In the face of climate change, the European Spruce Bark Beetle (Ips typographus) breeding predominantly in Norway spruce (Picea abies) led to exceptional amounts of damaged timber in European forests. Up to now, if pest control is applied, damaged or weakened P. abies trees are either extracted by salvage logging or, when quantities are low, made unsuitable for breeding by manual debarking techniques. Both pest control interventions are costly, are often limited by the short timeframe of effectiveness and come with negative impacts on the non-target biodiversity. As alternatives for timely removal, a debarking head for harvesters for large scale disturbances and a bark gouging device for motor-manual treatment have been developed in recent years to make breeding material unsuitable for bark beetles and reduce existing larvae. Based on data from an experimental design with infested Norway spruce logs, we show that the harvester debarking head and the motor-manual bark gouging regulate I. typographus populations efficiently, whereas a conventional harvester did not reduce the emerging bark beetles.

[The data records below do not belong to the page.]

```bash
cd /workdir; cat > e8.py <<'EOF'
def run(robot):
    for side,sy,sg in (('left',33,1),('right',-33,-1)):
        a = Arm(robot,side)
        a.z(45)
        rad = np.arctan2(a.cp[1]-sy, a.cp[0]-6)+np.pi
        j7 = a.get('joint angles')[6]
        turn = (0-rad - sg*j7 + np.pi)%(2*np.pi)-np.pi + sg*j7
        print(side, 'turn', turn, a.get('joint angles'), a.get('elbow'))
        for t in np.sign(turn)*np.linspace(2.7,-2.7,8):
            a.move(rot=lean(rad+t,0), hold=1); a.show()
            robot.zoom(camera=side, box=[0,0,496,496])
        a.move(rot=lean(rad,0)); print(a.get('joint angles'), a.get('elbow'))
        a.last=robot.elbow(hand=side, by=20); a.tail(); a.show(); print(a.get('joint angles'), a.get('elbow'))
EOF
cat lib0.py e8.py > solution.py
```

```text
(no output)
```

Species assemblages of non-target beetles living in the infested Norway spruce logs were altered from the natural species assemblages in control logs by processing logs with the debarking head or the bark gouging device but not by the conventional harvester. None of the bark treatments reduced non-target beetle species richness in this experiment. We endorse the debarking head and bark gouging as alternatives to salvage logging and manual debarking. This uncouples pest control from in-time dependencies on the availability of transport capacities. Further, the debarking head and bark gouging open up the opportunity to retain dead wood biomass in the forest, supporting ecological benefits and conservation goals. Particularly for protected areas these two new management option better balance requirements of pest control and biodiversity conservation.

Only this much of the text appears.